Maze Creation
Dimensions of the mazes were determined by fibonacci numbers. Maze 0 was the 0th fibonacci number (1) by the 1st fibonacci number (1), maze 1 being the 1st fibonacci number by the 2nd (1 by 2), maze 2 being the 2nd by the 3rd (2 by 3) and so on. Mazes were initially a grid, as shown below.
Mazes were not allowed to have cycles, meaning there could only be one path between any two points within the maze. To convert the grids into actual mazes, either Prim's algorithm or an iterative implementation of randomized depth-first search were used.
Below is a video demonstration of Prim's Algorithm for generating mazes implemented in JAVA. The blue cells are cells currently in the list of possible cells to look at and the pink cell is the one currently being looked at.

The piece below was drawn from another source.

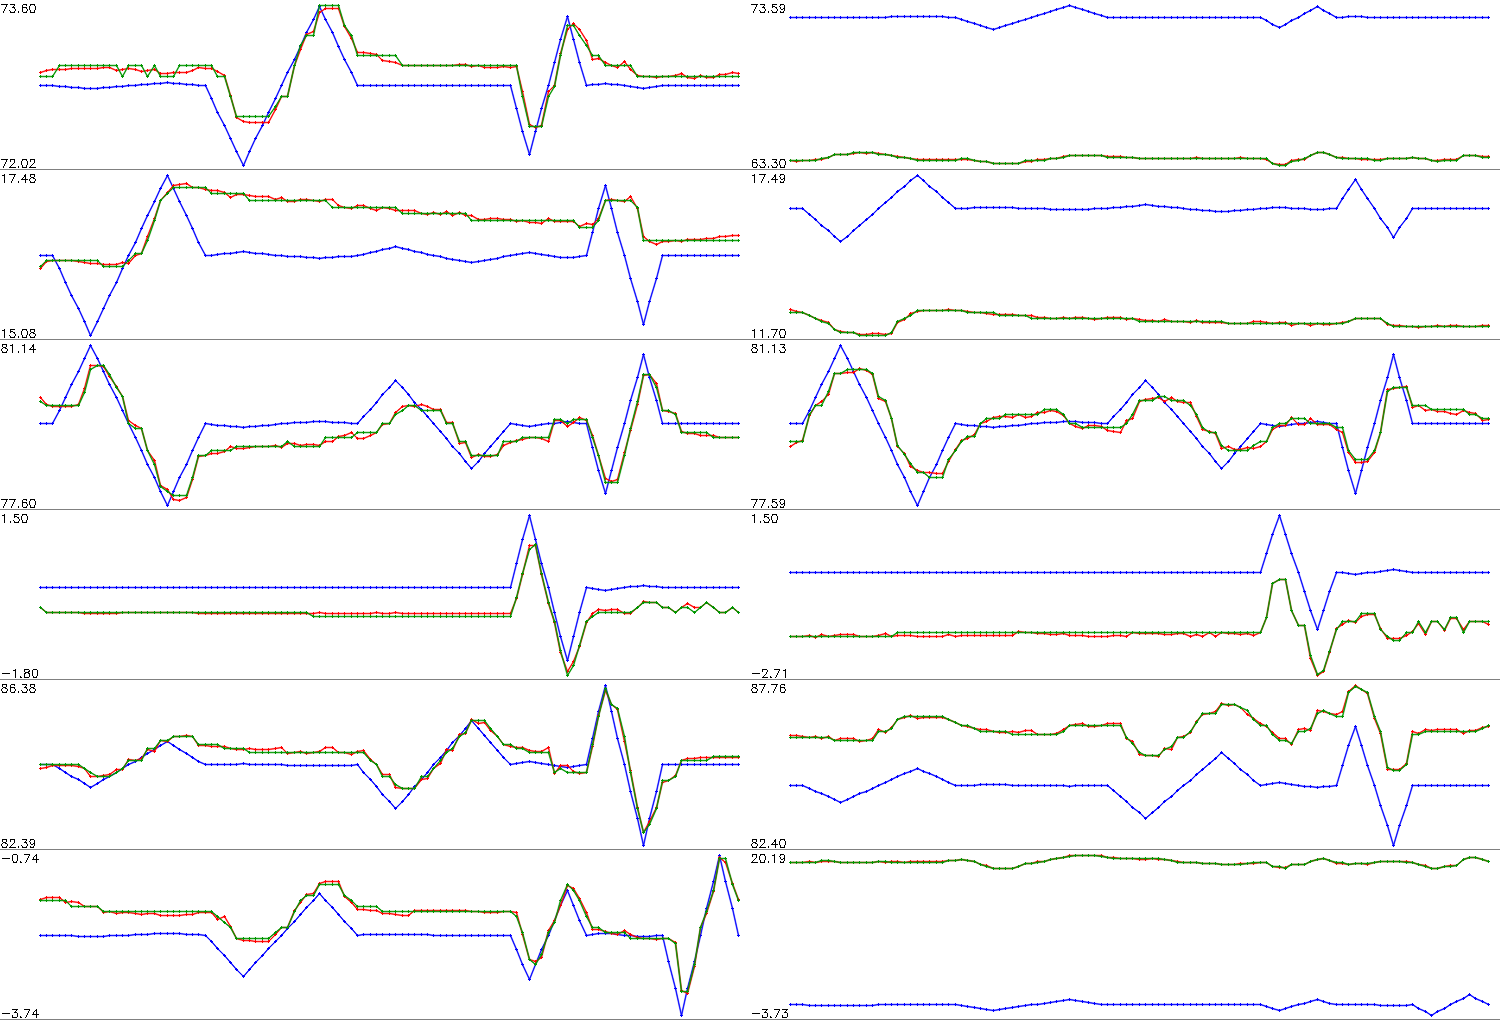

Because the fibonacci sequence exhibits exponential growth, the largest maze my computer could generate was maze 21, which is 17711 cells by 28657 cells.
Maze Solving
Once the mazes were generated they were solved using recursive backtracking. Because these mazes grow to massive sizes, the recursive backtracking algorithm implemented utilized a stack data structure instead of recursion to avoid reaching the max recursive depth.
Below is a video demonstration of the maze generated in the previous video being solved using Recursive Backtracking. The grey cells are visited cells that resulted in a dead end, while the pink cells show the current solution's path.
Live Demo
I implemented my JAVA code in JavaScript (with some performance improvements), so you can actually generate mazes here! It's a pretty neat tool that could definitely use some work, but it's what I know how to do at the moment. The magnifying glasses with the + or - increase/decrease the size of the display, while the bar beneath the maze determines what number maze you'd like to generate. Selecting "solve" solves the current maze, and selecting "generate" builds a maze of the specified number. I set the max to 13, but I don't recommend it.